Professional ratings
Review scores
| Source | Rating |
| AllMusic | Star Half star |
| Alternative Press | Star |
| Angry Metal Guy | 1.5/5 |
| BBC Music | (favourable) |
| Exclaim! | (mediocre) |
| Rock Sound | 8/10 |

===Retrospect===
After the release of the record, the band aimed to distance themselves from its release. Promotion for the record was relatively short, as the band became unimpressed and bored by the music. After doing one phone interview for the press of The Here and Now, Tom Searle asked his manager to not be involved in any interviews or journalist during The Here and Now promotion. The band also regretfully disliked the direction for some of the music videos for the record, particularly "Heartburn", which they begrudgingly said made them look like Westlife. The band didn't enjoy the live performances of the record as they felt the more ballad-like songs lacked the same aggressive power they wanted from their live shows. With their future release Daybreaker the band felt they had a "point to prove". In a 2013 interview Carter commented that they believed their sixth record, Lost Forever // Lost Together was distancing themselves "once and for all" from the "car crash" that was The Here and Now.

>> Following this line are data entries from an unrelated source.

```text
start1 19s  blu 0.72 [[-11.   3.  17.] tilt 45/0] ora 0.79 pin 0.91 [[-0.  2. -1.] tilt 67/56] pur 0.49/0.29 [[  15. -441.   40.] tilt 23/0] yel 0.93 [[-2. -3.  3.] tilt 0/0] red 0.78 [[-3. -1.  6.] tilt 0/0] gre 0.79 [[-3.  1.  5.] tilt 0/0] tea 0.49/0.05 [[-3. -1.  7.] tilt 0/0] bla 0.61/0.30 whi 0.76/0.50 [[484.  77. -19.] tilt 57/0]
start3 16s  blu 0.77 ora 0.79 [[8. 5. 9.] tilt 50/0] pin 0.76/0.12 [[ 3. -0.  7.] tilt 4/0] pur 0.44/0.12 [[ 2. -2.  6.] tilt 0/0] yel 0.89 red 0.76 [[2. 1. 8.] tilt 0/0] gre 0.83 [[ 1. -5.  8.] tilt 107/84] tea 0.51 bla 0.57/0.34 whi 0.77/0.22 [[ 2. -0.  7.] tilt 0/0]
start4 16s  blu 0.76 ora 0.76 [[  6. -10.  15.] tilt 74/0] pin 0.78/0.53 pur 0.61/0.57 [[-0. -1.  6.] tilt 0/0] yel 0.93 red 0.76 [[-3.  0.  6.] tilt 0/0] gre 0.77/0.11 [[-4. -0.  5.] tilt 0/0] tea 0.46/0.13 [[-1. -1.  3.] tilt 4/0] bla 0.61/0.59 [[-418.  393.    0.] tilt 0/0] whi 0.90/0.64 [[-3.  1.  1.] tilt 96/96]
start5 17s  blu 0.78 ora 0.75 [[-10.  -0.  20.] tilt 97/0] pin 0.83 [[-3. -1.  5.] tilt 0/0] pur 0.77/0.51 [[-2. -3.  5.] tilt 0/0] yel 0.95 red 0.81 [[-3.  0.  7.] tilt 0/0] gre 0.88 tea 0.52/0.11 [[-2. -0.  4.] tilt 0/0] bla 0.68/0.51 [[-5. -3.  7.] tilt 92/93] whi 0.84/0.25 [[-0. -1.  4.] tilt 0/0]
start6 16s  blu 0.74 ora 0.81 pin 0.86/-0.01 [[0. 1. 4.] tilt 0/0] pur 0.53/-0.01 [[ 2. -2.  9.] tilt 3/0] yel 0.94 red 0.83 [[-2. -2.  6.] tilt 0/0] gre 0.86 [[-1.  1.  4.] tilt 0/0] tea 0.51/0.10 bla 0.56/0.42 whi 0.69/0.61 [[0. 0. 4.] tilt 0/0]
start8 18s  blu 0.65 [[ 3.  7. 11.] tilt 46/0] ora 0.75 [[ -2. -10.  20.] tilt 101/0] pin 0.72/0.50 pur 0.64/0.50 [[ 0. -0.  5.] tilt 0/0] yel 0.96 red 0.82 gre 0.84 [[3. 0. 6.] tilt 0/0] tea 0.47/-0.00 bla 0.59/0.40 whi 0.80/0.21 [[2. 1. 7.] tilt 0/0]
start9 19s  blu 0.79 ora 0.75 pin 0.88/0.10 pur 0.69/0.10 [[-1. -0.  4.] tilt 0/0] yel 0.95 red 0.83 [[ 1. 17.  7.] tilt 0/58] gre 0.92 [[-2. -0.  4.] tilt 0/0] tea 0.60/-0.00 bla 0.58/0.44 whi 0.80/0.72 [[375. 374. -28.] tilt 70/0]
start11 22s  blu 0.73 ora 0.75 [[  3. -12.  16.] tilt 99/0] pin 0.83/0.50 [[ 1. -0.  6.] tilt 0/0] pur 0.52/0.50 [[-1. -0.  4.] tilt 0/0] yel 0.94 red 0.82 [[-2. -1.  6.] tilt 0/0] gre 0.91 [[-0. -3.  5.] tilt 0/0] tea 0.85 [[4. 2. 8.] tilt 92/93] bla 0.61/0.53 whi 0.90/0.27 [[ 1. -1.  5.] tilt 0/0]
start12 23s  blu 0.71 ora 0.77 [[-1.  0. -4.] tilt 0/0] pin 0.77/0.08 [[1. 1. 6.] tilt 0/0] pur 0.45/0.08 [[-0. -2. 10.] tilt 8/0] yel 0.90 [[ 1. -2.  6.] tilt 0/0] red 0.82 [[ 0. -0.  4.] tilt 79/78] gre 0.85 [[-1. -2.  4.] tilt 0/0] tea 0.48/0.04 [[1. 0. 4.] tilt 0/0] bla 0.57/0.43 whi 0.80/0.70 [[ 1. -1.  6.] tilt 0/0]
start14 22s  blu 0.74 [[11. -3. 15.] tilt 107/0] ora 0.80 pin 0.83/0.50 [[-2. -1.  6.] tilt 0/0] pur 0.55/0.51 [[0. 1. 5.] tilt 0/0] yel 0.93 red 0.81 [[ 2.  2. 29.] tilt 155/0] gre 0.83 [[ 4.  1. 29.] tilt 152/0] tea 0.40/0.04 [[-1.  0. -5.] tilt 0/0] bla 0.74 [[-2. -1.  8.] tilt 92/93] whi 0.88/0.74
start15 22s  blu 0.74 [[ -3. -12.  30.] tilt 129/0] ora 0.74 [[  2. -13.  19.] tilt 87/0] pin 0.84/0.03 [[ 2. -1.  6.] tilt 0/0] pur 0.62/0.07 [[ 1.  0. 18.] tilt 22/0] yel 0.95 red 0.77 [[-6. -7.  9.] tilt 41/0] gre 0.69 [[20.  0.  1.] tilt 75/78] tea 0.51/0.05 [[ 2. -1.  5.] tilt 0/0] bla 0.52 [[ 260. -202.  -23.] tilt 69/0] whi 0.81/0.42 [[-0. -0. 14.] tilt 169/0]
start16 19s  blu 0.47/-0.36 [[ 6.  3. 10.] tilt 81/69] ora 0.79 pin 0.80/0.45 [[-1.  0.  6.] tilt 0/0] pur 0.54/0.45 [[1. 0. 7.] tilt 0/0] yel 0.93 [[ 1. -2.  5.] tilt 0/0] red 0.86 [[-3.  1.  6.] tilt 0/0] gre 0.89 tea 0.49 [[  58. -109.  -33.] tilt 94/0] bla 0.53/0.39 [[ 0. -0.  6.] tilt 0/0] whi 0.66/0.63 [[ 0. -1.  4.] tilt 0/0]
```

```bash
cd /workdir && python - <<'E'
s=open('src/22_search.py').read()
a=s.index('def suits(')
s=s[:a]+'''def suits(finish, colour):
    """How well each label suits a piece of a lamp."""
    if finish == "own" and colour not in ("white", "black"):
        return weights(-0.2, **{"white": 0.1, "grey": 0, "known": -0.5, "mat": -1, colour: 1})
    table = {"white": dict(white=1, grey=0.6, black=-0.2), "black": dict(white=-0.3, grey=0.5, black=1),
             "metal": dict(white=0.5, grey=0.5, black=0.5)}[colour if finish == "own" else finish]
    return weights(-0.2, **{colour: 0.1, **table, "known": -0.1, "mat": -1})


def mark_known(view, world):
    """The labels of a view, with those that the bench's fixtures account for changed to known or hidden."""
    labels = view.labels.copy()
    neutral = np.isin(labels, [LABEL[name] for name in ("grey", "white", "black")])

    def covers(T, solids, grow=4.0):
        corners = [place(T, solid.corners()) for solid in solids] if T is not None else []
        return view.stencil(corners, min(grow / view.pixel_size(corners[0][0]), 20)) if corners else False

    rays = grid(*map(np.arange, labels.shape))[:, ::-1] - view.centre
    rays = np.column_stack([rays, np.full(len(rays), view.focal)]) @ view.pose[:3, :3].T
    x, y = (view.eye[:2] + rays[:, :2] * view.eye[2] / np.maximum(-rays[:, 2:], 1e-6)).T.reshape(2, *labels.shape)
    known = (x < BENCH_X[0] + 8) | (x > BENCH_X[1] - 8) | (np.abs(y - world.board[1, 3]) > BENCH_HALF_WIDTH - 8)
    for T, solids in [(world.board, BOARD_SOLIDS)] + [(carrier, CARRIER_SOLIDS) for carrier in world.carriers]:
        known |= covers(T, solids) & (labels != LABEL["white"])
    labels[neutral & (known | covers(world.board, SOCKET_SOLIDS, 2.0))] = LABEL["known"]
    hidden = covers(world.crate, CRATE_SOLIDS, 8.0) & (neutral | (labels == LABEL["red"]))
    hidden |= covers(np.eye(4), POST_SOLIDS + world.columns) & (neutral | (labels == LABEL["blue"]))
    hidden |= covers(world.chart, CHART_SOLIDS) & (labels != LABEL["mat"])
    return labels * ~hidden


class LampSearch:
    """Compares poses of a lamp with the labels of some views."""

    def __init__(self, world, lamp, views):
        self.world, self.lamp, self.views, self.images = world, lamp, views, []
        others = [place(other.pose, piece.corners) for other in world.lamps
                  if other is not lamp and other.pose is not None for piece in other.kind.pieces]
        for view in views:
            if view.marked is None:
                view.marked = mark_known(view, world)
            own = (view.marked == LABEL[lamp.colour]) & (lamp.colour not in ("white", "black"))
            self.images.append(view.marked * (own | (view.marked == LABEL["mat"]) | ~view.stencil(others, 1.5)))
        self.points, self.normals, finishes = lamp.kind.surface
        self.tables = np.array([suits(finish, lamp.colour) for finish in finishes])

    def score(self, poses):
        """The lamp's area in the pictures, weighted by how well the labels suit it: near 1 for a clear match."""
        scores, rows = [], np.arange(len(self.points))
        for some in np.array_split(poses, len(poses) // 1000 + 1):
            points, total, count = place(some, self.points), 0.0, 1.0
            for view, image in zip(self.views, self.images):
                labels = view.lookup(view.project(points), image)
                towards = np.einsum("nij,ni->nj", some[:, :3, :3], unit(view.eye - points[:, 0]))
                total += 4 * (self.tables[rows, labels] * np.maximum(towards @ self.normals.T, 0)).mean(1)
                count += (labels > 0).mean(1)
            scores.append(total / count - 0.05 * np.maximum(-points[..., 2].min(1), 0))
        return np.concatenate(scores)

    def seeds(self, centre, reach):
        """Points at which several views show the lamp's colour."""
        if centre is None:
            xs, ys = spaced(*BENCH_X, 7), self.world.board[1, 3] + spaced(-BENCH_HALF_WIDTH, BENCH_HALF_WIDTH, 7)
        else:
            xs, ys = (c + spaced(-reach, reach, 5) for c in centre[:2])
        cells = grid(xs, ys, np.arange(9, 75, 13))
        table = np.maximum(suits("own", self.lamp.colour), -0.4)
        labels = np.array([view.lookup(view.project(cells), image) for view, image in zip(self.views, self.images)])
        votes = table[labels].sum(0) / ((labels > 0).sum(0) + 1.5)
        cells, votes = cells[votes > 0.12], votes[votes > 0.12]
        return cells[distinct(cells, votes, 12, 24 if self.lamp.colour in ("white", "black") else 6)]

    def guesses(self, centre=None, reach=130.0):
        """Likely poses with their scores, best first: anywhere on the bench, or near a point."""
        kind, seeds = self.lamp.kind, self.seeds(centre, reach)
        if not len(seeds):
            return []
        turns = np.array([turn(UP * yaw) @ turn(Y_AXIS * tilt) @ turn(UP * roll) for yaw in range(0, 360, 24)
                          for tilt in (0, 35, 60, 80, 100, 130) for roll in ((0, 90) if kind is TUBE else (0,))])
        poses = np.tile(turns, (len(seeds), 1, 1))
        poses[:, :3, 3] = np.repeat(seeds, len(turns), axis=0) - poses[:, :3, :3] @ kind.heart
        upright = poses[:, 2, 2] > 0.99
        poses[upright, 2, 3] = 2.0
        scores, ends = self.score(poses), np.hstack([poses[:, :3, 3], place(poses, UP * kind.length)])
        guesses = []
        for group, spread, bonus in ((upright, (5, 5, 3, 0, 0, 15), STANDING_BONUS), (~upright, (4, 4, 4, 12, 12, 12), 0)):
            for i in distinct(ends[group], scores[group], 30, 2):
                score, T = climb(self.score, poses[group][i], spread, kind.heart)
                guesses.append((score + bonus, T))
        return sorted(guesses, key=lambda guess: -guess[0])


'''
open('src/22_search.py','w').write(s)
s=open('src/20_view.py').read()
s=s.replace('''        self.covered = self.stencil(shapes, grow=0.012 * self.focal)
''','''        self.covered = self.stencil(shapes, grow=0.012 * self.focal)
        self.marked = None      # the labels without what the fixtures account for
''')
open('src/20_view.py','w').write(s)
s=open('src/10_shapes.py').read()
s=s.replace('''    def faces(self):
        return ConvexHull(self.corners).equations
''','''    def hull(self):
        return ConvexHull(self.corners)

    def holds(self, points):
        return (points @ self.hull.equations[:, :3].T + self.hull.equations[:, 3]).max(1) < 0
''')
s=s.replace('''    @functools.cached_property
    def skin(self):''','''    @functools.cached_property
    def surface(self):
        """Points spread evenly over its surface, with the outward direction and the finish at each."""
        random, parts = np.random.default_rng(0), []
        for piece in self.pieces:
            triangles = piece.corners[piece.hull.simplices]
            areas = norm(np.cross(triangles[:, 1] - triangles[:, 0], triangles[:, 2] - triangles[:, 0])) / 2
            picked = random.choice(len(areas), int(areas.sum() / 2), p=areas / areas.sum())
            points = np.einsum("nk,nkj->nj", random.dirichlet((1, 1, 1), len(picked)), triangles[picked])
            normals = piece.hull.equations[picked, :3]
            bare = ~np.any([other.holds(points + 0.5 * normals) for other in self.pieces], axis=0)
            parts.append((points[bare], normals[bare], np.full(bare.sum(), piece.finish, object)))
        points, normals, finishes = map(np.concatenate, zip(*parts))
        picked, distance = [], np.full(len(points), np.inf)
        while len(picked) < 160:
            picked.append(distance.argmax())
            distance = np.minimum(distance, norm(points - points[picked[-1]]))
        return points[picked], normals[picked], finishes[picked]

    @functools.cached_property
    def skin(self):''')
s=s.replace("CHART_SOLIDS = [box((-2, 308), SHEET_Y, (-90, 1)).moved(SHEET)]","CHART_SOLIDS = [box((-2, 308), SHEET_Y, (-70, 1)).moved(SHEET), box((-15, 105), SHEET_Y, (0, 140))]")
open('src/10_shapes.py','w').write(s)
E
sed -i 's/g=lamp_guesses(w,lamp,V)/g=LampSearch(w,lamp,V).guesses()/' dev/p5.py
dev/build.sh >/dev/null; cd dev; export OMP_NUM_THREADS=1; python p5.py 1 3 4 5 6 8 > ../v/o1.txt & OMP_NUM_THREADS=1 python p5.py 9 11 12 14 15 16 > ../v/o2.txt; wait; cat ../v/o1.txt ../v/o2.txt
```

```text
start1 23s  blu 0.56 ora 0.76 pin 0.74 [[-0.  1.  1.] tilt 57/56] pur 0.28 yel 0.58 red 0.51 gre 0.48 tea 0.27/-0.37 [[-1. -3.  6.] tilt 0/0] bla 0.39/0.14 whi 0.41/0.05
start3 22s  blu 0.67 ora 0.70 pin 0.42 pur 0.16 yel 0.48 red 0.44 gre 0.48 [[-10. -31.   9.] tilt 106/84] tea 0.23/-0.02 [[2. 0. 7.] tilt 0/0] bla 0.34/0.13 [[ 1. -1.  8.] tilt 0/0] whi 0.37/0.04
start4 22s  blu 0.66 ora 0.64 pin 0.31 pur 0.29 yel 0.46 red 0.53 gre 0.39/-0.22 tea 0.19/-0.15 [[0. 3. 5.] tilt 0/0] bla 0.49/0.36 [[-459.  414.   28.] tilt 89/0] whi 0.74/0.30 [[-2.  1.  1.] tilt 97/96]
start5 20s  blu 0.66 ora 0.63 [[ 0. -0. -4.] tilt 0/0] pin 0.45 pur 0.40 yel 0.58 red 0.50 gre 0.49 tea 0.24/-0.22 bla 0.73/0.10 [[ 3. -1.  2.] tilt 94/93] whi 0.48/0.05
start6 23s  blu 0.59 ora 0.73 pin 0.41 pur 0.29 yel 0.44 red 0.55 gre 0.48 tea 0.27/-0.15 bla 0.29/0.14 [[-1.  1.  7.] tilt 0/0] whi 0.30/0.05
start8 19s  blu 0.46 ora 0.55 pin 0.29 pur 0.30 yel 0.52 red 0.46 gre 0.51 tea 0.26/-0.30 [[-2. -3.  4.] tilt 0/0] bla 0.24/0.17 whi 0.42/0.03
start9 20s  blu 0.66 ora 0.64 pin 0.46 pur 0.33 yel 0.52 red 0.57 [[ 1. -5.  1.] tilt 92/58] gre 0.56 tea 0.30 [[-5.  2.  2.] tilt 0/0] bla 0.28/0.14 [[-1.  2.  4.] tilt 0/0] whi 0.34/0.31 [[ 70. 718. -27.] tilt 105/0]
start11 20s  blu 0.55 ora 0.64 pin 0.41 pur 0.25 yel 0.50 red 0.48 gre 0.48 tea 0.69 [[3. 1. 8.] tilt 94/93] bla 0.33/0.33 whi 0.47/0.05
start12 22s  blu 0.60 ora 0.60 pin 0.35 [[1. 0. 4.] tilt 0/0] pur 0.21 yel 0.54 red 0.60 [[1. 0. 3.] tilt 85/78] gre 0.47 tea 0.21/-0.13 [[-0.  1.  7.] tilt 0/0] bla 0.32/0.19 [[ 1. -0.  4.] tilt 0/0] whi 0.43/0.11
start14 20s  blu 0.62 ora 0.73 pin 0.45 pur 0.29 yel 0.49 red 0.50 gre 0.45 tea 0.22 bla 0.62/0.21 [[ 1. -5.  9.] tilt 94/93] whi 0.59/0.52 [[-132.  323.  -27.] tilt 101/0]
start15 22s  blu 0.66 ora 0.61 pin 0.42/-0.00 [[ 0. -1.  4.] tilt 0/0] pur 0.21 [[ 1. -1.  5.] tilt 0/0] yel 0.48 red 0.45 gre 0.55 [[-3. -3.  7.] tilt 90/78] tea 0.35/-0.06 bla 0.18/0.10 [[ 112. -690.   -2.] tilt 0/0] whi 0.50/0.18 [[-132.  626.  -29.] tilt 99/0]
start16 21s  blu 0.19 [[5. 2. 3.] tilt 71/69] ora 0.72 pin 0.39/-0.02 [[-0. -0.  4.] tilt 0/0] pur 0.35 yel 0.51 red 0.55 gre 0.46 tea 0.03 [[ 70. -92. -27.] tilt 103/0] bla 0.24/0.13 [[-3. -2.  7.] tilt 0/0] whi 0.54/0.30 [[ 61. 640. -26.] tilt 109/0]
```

==Commercial performance==
Upon its release, the album debuted at number 57 on the UK Album Charts and number 1 on the UK Rock Chart. The singles from the album received rotation on the BBC Radio 1 daytime playlist. Internationally, the record appeared at number 47 on the United States Top Heatseekers chart after selling 900 copies. The album received a negative response from their fanbase upon its release.

==Track listing==

Notes
- The song "Year In Year Out" ends at minute 5:00. After 30 seconds of silence (5:00 - 5:30), begins the hidden song "Up and Away".

| No. | Title | Length |
|---|---|---|
| 1. | "Day In Day Out" | 3:10 |
| 2. | "Learn to Live" | 4:01 |
| 3. | "Delete, Rewind" | 3:08 |
| 4. | "BTN" | 3:57 |
| 5. | "An Open Letter to Myself" | 3:16 |
| 6. | "The Blues" | 3:16 |
| 7. | "Red Eyes" | 4:17 |
| 8. | "Stay Young Forever" (featuring Andrew Neufeld of Comeback Kid) | 3:02 |
| 9. | "Heartburn" | 3:37 |
| 10. | "Year In Year Out / Up and Away" (featuring Greg Puciato of The Dillinger Escape Plan) | 7:27 |
| Total length: |  | 39:15 |

Century Media special edition digipak
| No. | Title | Length |
|---|---|---|
| 11. | "Day in Day Out" (Big Chocolate remix) | 4:47 |
| Total length: |  | 44:02 |

Japanese bonus track (includes special edition digipak bonus track)
| No. | Title | Length |
|---|---|---|
| 12. | "Learn to Live" (Big Chocolate remix) | 4:30 |
| Total length: |  | 48:32 |

2012 special edition
| No. | Title | Length |
|---|---|---|
| 11. | "Devil's Island" | 4:07 |
| 12. | "Untitled" | 3:29 |
| 13. | "Day in Day Out" (Big Chocolate remix) | 4:47 |
| Total length: |  | 51:38 |

==Personnel==

Architects
- Sam Carter – vocals
- Tom Searle – lead guitar, keyboards, programming
- Tim Hillier-Brook – rhythm guitar
- Alex "Ali" Dean – bass
- Dan Searle – drums, percussion, programming

Additional musicians
- Andrew Neufeld of Comeback Kid – additional guest vocals on track 8
- Greg Puciato of The Dillinger Escape Plan – additional guest vocals on track 10

Studio personnel at Omen Room Studio
- Steve Evetts – production, mixing, engineering
- Allan Hessler – engineering

Studio personnel at West West Side Music
- Alan Douches – mastering

Additional personnel
- Jon Barmby – artwork, design, layout

==Charts==

| Chart (2011) | Peak position |
|---|---|
| Scottish Albums (Official Charts) | 63 |
| UK Albums (OCC) | 57 |
| UK Rock & Metal Albums (Official Charts) | 1 |
| US Heatseekers Albums (Billboard) | 47 |

==Release history==

Country: Date; Label; Format; Catalog number; Source
Japan: 19 January 2011; Doom Patrol^{1}; CD; DOOM-0033
Austria: 21 January 2011; Century Media; CD Digipak; 9980312 9980318
Germany
Switzerland
Europe (excl. Austria, Germany and Switzerland): 24 January 2011
Canada: Distort; CD; DE29
Australia: 28 January 2011; Century Media; CD Digipak; — —
New Zealand
^{1} Denotes licensing deal: released under the authority of Century Media. — Denotes unknown or non-existent information.